Tuesday, March 4, 2008
Collinwood School Fire
To-day, a century ago 175 people died in a school fire, Lakeview school in Collinwood (annexed to Cleveland in 1910), Ohio on Ash Wednesday. A few minutes walk east is interstate highway 90, which runs from Boston to Seattle.
I was told, by at least one grade school teacher, that the children died because the doors opened in, and the crush of kids inhibited the doors. I was told incorrectly. This was not the case. Though doors were, later, nationally redesigned, so that a push against a bar latch would open the door quickly in a panic.
It had been a multi-storey building, some children died from jumping, others died because they did not jump. Some died because the floors were oiled and the flames flew up the stairwell onto higher floors. The front entrance was burning and the children that approached, tried to retreat upwards, while those above tried to descend. A back entrance was locked. People came and tried to save children and saw them die as the fire grew. The fire department arrived too late.

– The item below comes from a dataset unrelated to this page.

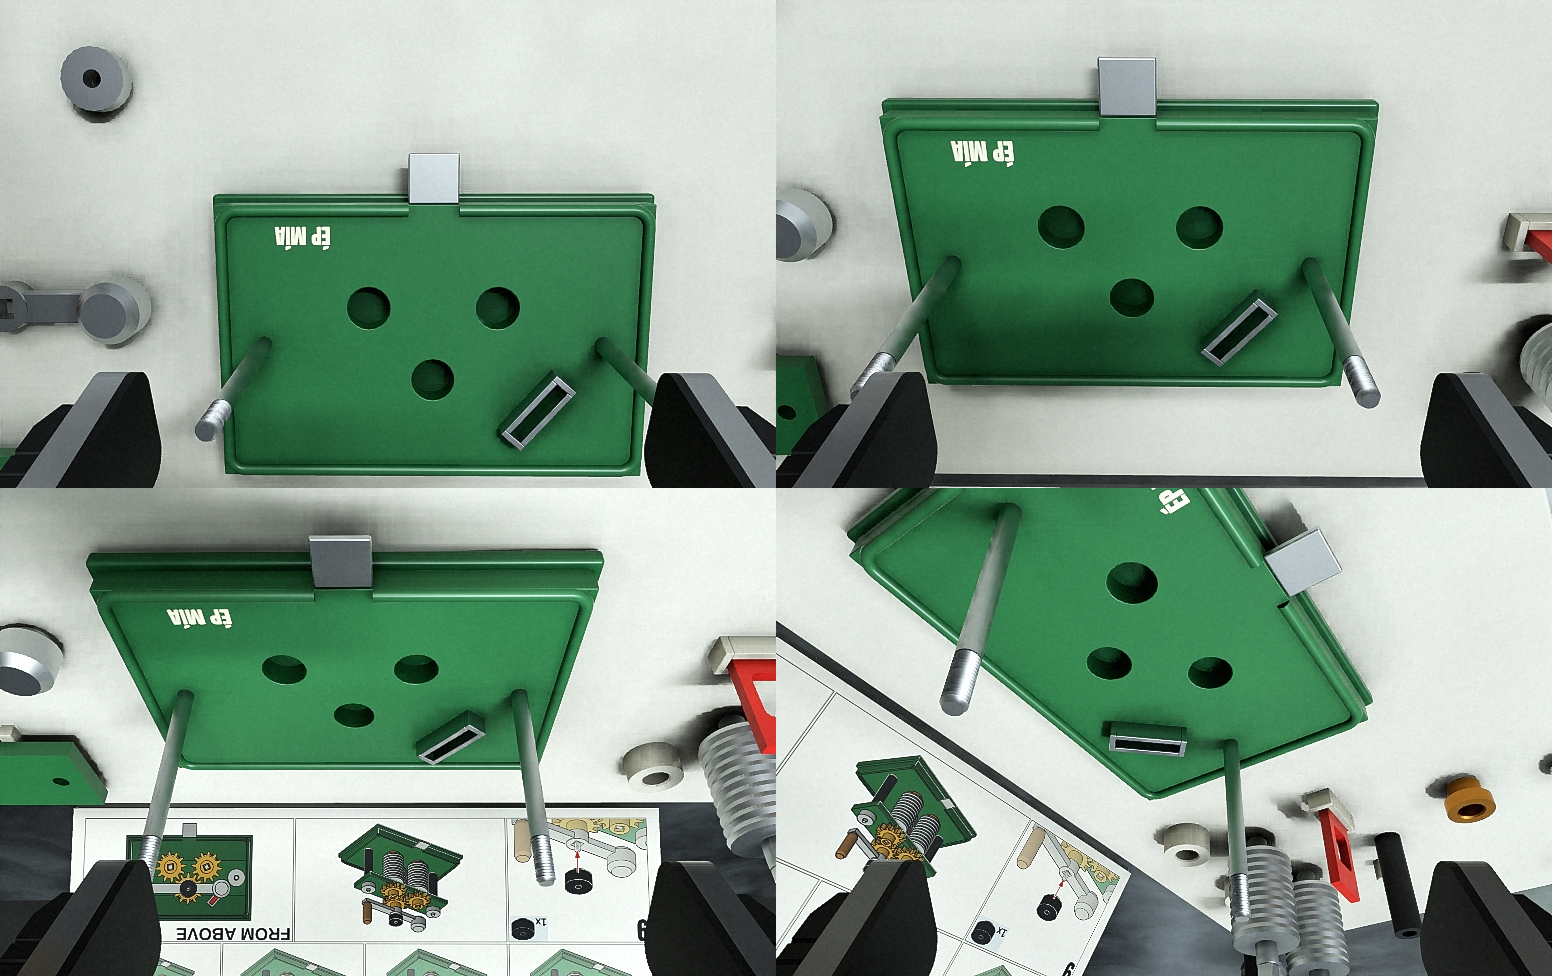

The new century, the school's capstone read 1901, had heavy new immigration and the warehouse consolidation that gave pride of place to efficiency and concentration with little, if any, safety and building code interference were the combined causes for disaster, with the natural panic that children, or anyone, experience with rapid and engulfing flames. Children trampled each other, breathed deadly smoke and were incinerated. Some were never identified, some families had no money, and these children were buried in a common grave.
Afterwards, a memorial garden was built on the original site. During the 1970s, and beyond, the site greatly deteriorated, along with the city. A committee made a partial restoration of the site. The Memorial School that was built behind the site, also deteriorated and was razed. A new, replacement school has been recently completed further back on the site. It is of one storey. The children of the newest school have, perhaps universally, no connection or interest concerning the original school. To-day, the church bell of nearby, St. Jerome's tolled for the dead, and a brief ceremony was held, at the school, with the local councilman in attendance. The Cleveland Public Library has recently found, and is displaying, photographs, and a news reel is playing on an internet video site. An exhibit will tour five branches, with the documents and other material on Collinwood.
Cleveland was to have two more epically disastrous fires. Fire generated from nitro-cellulose x-ray film would kill 123 at the Cleveland Clinic in 1929. During world war II, an East Ohio Gas fire and explosion would kill 130, in 1944.